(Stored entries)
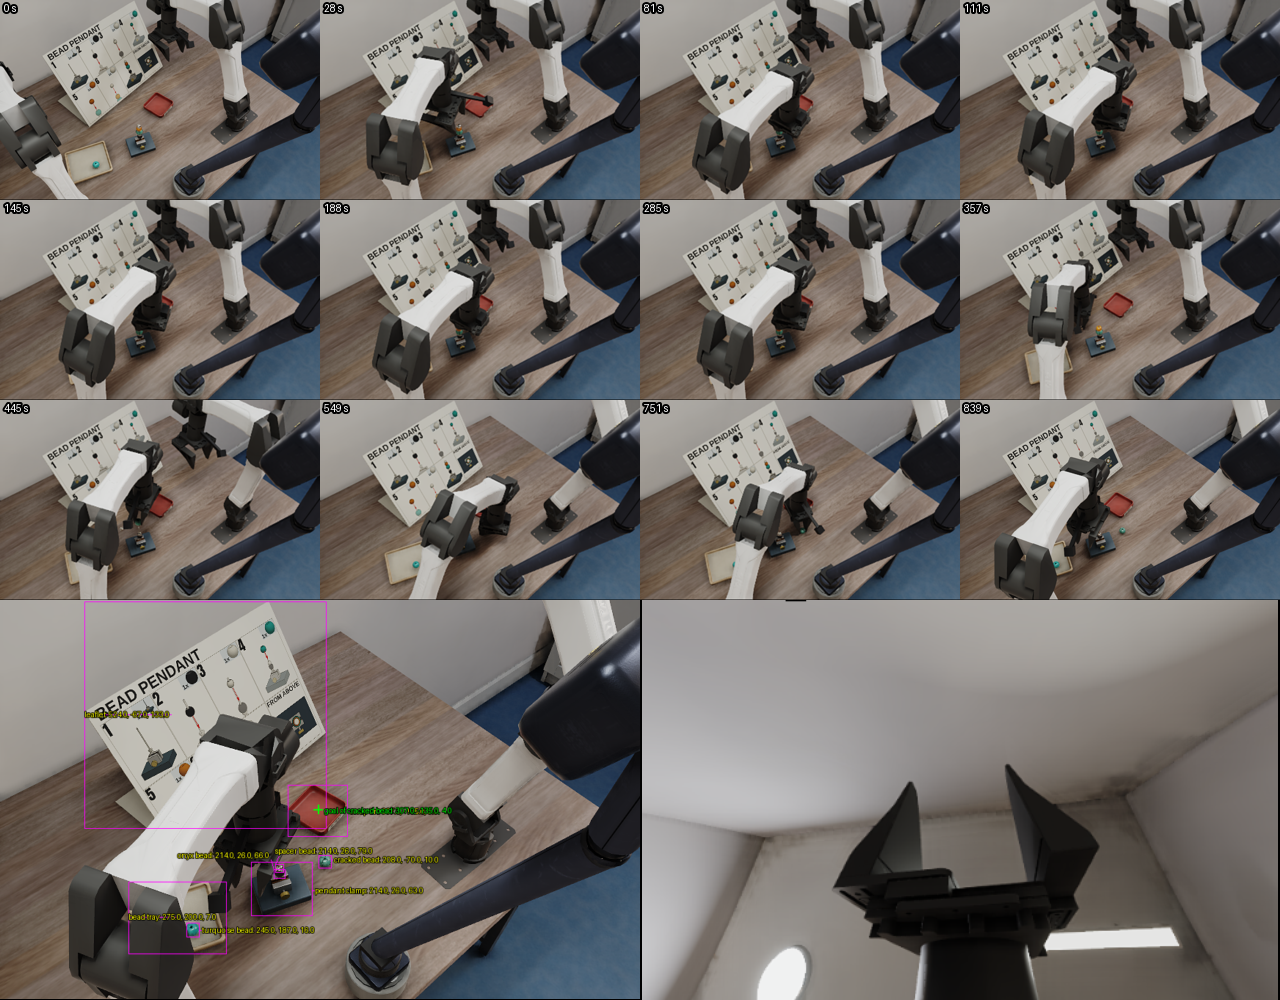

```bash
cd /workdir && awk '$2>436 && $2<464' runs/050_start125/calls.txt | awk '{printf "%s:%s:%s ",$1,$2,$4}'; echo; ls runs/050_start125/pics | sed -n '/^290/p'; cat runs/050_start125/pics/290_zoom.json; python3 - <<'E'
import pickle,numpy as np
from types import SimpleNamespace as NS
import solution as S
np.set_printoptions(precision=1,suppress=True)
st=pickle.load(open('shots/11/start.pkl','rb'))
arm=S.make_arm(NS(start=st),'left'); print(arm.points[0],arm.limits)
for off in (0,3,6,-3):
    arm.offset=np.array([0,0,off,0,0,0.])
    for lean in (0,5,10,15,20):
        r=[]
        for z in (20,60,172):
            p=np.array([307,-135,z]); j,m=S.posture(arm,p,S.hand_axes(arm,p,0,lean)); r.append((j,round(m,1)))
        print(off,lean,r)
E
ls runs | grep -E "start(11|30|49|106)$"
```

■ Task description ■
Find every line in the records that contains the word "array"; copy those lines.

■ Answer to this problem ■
    arm.offset=np.array([0,0,off,0,0,0.])
            p=np.array([307,-135,z]); j,m=S.posture(arm,p,S.hand_axes(arm,p,0,lean)); r.append((j,round(m,1)))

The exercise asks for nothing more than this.